[Pixman] [PATCH] spans

Chris Wilson chris at chris-wilson.co.uk
Mon Aug 22 04:30:22 PDT 2011


On Mon, 22 Aug 2011 19:28:13 +0900, Taekyun Kim <podain77 at gmail.com> wrote:
Non-text part: multipart/alternative
> On 08/21/2011 04:54 AM, Chris Wilson wrote:
> >  From which I can see that there is potential here, but it is dwarfed by the
> > overheads in the current implementation. My next step is to change the
> > rasterisers to spit out a RLE scanline in the form of (count, opacity[],
> > runs[]) and pass the arrays of spans to pixman. I felt this would be a
> > more invasive change and so avoided it... Suggestions very welcome.
> >
> 
> Which part do you think consumes most of the time? Fast paths are not 
> optimised
> for width of 1. Per-pixel function calls are also significant overhead.
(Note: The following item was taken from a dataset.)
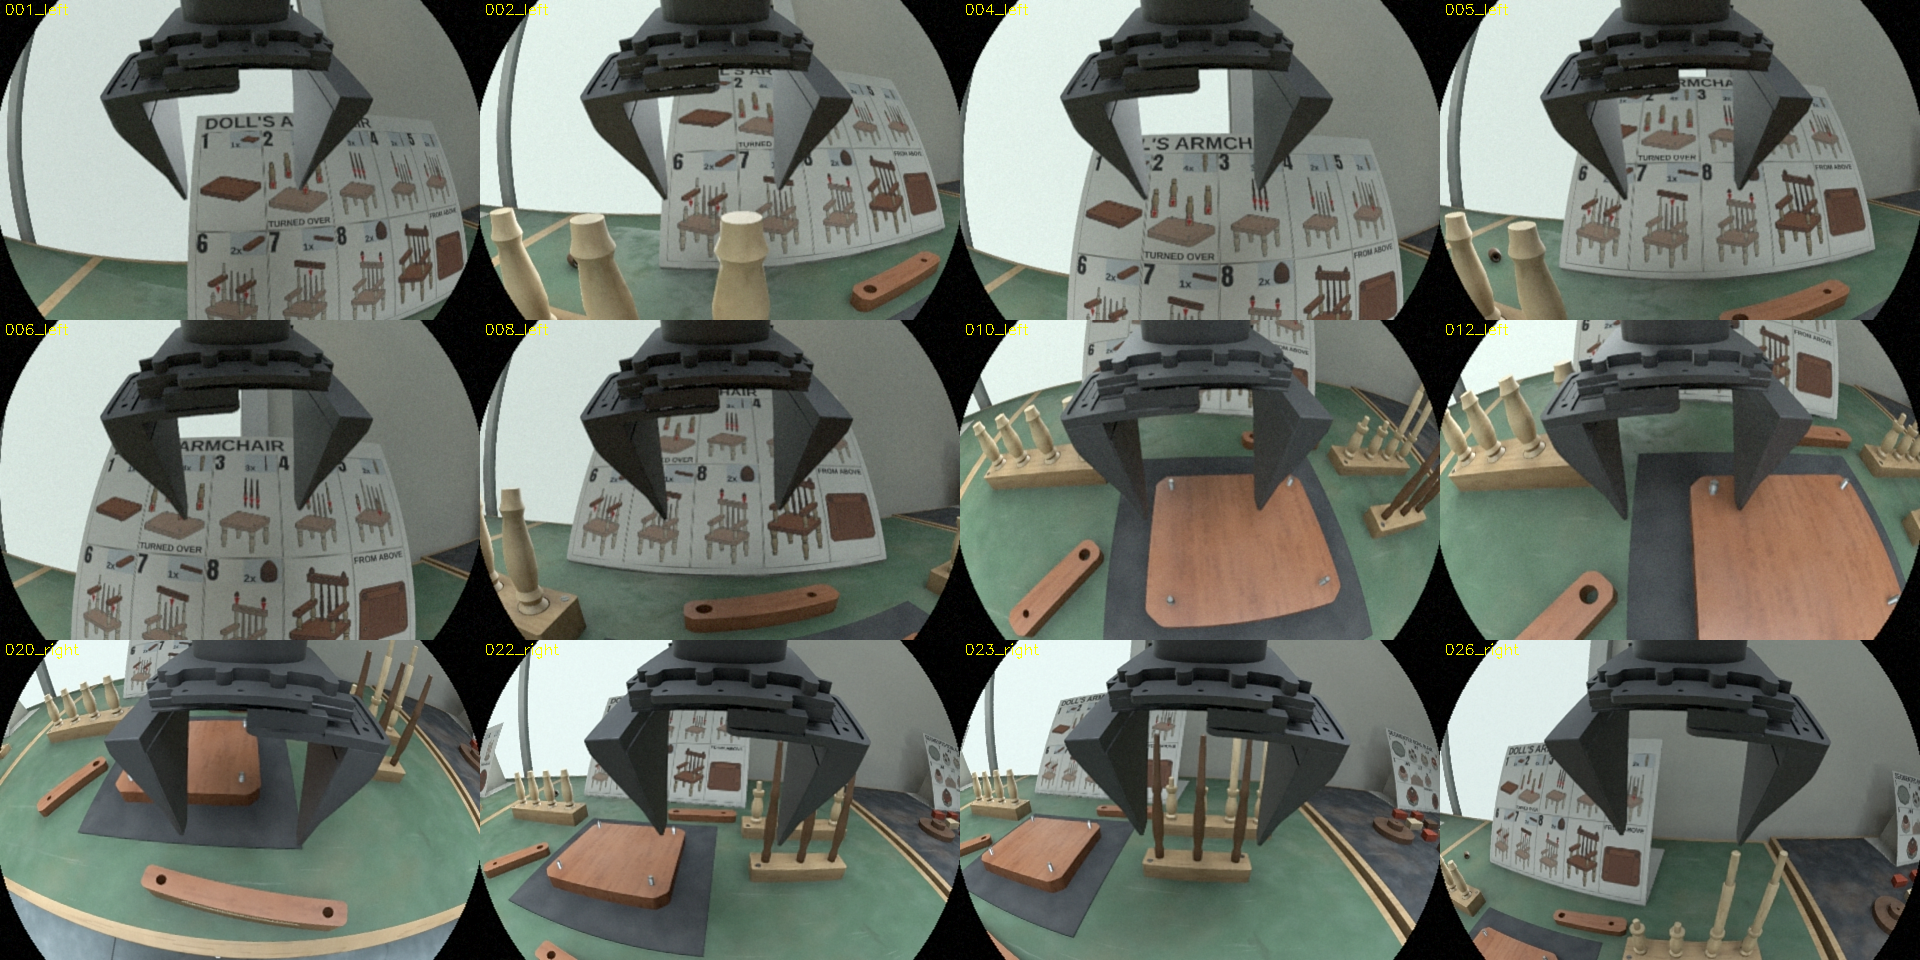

Indeed thats my biggest concern at the moment. Also per-pixel setup such
as preping the solid color. The malloc of the compositor is also an
issue.

> Maybe RLE encoding of spans gives more chance of optimization to pixman.
> Internally, we can avoid per-pixel composite function calls by building 
> a8 mask of
> some portion of spans which contain non-opaque runs while remaining opaque
> runs can avoid using a8 mask.

The disadvantage is that we have to rework and add a second set of
fast-paths. The first step is to simply move the span-to-composite
routines into pixman.

pixman_compositor_init (&compositor, op, src, mask, dst, etc...)
pixman_compositor_blt (&compositor,
		       int32_t y, int32_t height,
		       int32_t x[], uint8_t alpha[], int count);

> Some other options can be light-weighted pixel composite function. We know
> that we would composite only a single pixel for a function call for 
> non-opaque
> runs, so we don't expect any loop handling or setting up overhead.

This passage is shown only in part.